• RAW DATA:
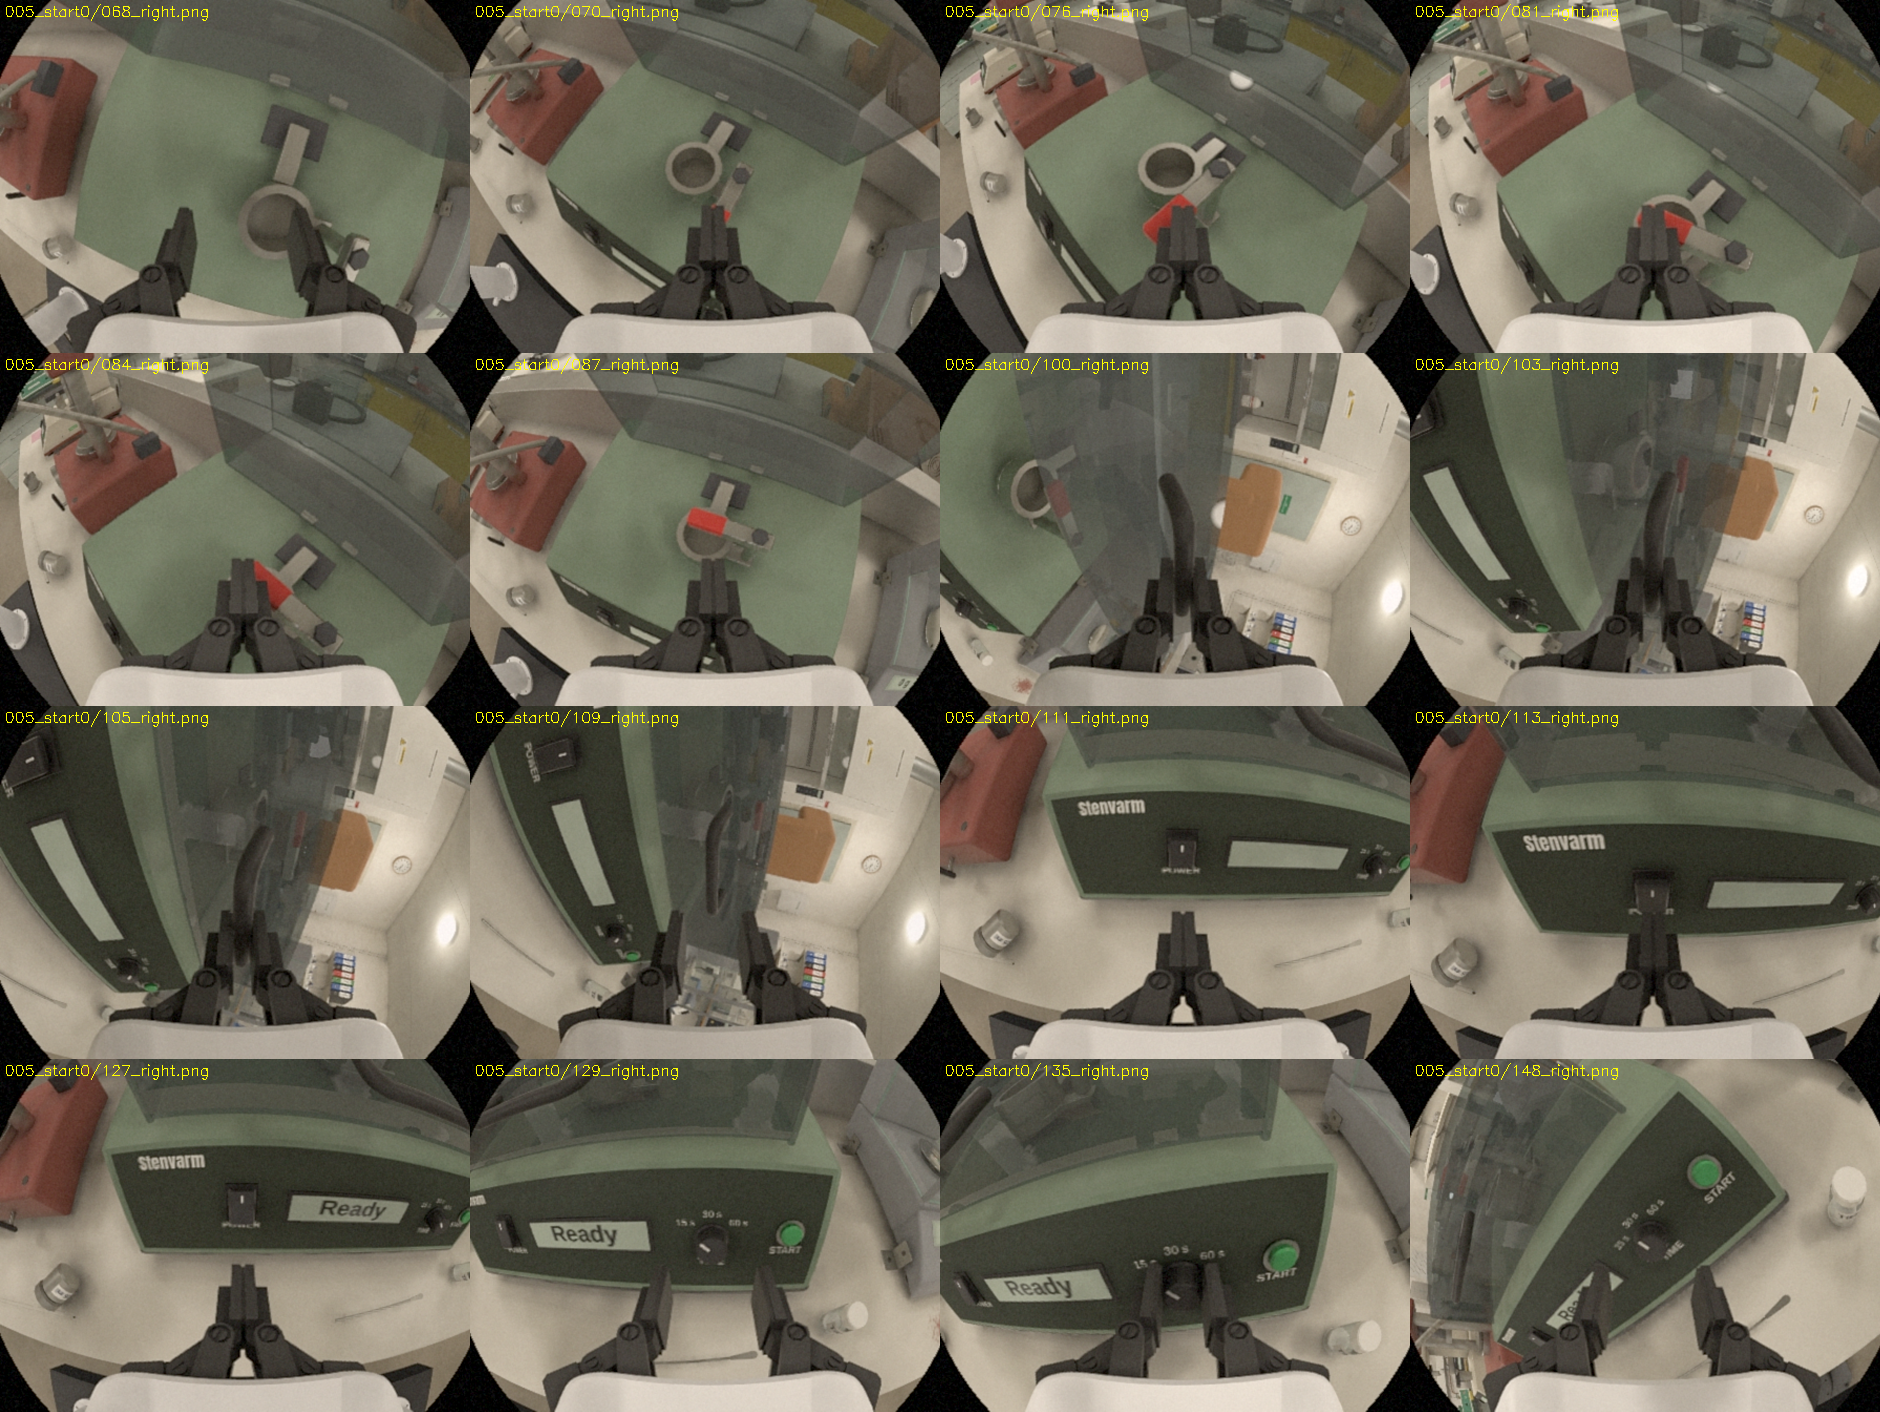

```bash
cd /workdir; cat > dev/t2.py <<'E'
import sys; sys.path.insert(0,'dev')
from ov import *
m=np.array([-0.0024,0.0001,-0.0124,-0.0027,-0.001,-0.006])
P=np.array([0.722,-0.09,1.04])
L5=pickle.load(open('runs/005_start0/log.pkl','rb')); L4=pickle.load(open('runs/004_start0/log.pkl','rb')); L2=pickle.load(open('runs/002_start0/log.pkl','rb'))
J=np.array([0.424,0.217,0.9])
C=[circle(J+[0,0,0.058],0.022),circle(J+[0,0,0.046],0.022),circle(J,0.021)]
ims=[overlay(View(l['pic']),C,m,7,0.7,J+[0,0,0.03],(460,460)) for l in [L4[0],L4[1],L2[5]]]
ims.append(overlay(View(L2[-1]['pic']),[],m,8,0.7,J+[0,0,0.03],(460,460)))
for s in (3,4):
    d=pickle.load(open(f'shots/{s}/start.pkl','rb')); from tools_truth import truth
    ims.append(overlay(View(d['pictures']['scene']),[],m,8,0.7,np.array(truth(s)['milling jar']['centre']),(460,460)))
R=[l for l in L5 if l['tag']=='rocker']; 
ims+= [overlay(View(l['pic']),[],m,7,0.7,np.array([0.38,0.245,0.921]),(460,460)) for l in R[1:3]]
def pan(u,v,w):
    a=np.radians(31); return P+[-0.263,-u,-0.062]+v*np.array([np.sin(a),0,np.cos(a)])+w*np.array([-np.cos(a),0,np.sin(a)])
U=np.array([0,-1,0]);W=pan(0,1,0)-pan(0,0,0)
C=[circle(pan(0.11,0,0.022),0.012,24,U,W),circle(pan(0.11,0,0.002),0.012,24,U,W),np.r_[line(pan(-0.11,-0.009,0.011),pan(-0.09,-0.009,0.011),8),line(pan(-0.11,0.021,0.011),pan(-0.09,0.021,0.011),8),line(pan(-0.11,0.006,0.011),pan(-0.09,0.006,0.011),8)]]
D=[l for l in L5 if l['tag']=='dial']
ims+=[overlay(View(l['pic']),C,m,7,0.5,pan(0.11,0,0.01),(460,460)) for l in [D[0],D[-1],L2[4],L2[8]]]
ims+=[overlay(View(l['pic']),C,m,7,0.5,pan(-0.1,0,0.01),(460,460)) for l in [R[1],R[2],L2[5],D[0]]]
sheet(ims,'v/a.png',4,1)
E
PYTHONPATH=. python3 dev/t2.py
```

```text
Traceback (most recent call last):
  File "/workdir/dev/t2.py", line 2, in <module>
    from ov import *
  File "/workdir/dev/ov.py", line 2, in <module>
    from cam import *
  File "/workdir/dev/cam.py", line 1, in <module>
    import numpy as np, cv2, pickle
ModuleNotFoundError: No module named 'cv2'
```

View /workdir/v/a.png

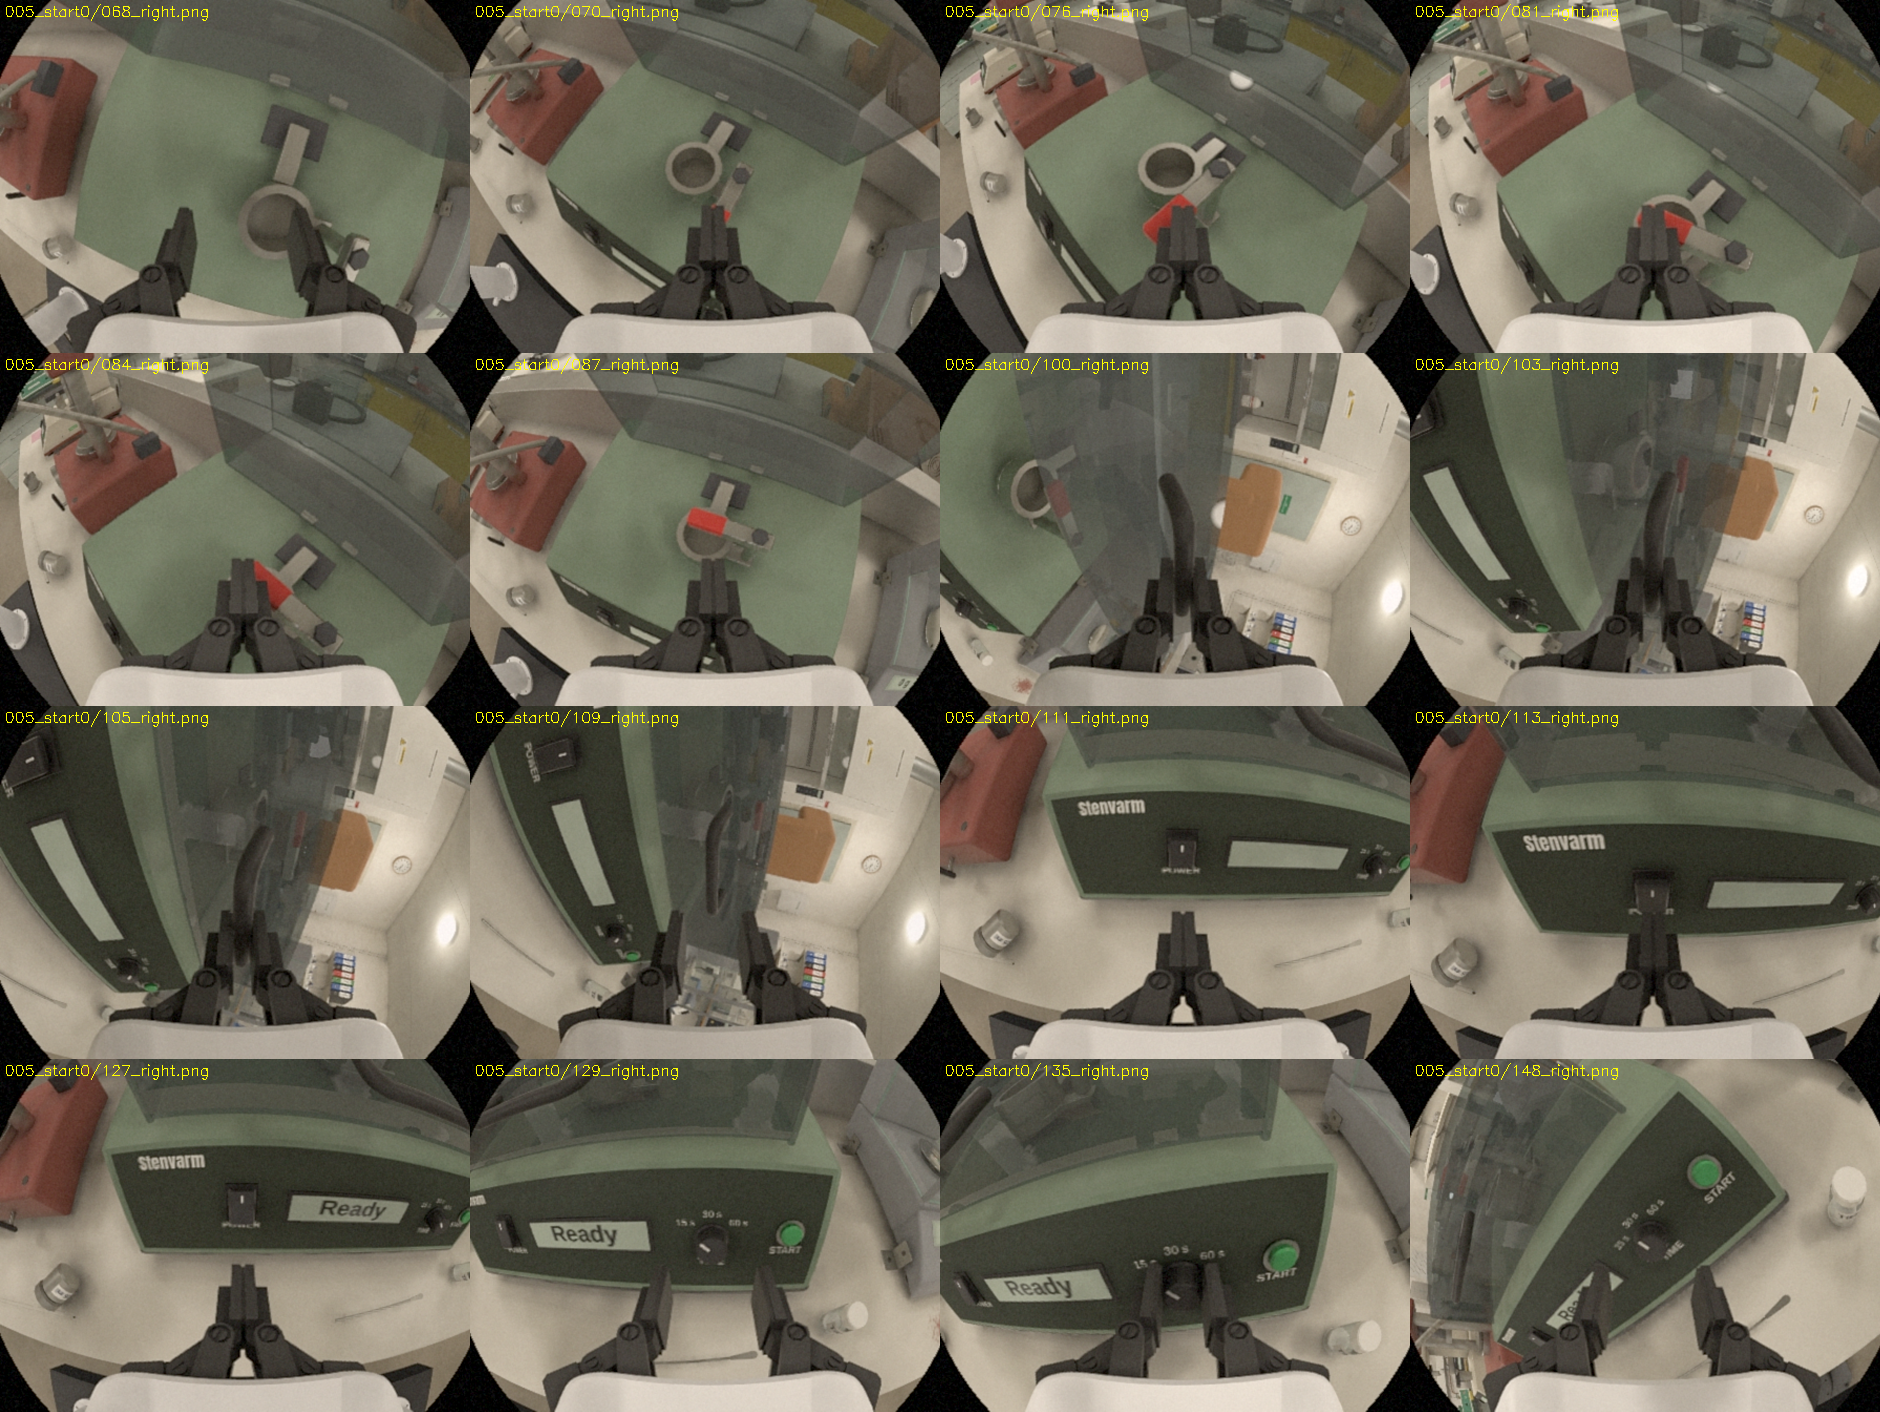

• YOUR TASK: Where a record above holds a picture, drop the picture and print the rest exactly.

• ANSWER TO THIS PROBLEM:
```bash
cd /workdir; cat > dev/t2.py <<'E'
import sys; sys.path.insert(0,'dev')
from ov import *
m=np.array([-0.0024,0.0001,-0.0124,-0.0027,-0.001,-0.006])
P=np.array([0.722,-0.09,1.04])
L5=pickle.load(open('runs/005_start0/log.pkl','rb')); L4=pickle.load(open('runs/004_start0/log.pkl','rb')); L2=pickle.load(open('runs/002_start0/log.pkl','rb'))
J=np.array([0.424,0.217,0.9])
C=[circle(J+[0,0,0.058],0.022),circle(J+[0,0,0.046],0.022),circle(J,0.021)]
ims=[overlay(View(l['pic']),C,m,7,0.7,J+[0,0,0.03],(460,460)) for l in [L4[0],L4[1],L2[5]]]
ims.append(overlay(View(L2[-1]['pic']),[],m,8,0.7,J+[0,0,0.03],(460,460)))
for s in (3,4):
    d=pickle.load(open(f'shots/{s}/start.pkl','rb')); from tools_truth import truth
    ims.append(overlay(View(d['pictures']['scene']),[],m,8,0.7,np.array(truth(s)['milling jar']['centre']),(460,460)))
R=[l for l in L5 if l['tag']=='rocker']; 
ims+= [overlay(View(l['pic']),[],m,7,0.7,np.array([0.38,0.245,0.921]),(460,460)) for l in R[1:3]]
def pan(u,v,w):
    a=np.radians(31); return P+[-0.263,-u,-0.062]+v*np.array([np.sin(a),0,np.cos(a)])+w*np.array([-np.cos(a),0,np.sin(a)])
U=np.array([0,-1,0]);W=pan(0,1,0)-pan(0,0,0)
C=[circle(pan(0.11,0,0.022),0.012,24,U,W),circle(pan(0.11,0,0.002),0.012,24,U,W),np.r_[line(pan(-0.11,-0.009,0.011),pan(-0.09,-0.009,0.011),8),line(pan(-0.11,0.021,0.011),pan(-0.09,0.021,0.011),8),line(pan(-0.11,0.006,0.011),pan(-0.09,0.006,0.011),8)]]
D=[l for l in L5 if l['tag']=='dial']
ims+=[overlay(View(l['pic']),C,m,7,0.5,pan(0.11,0,0.01),(460,460)) for l in [D[0],D[-1],L2[4],L2[8]]]
ims+=[overlay(View(l['pic']),C,m,7,0.5,pan(-0.1,0,0.01),(460,460)) for l in [R[1],R[2],L2[5],D[0]]]
sheet(ims,'v/a.png',4,1)
E
PYTHONPATH=. python3 dev/t2.py
```

```text
Traceback (most recent call last):
  File "/workdir/dev/t2.py", line 2, in <module>
    from ov import *
  File "/workdir/dev/ov.py", line 2, in <module>
    from cam import *
  File "/workdir/dev/cam.py", line 1, in <module>
    import numpy as np, cv2, pickle
ModuleNotFoundError: No module named 'cv2'
```

View /workdir/v/a.png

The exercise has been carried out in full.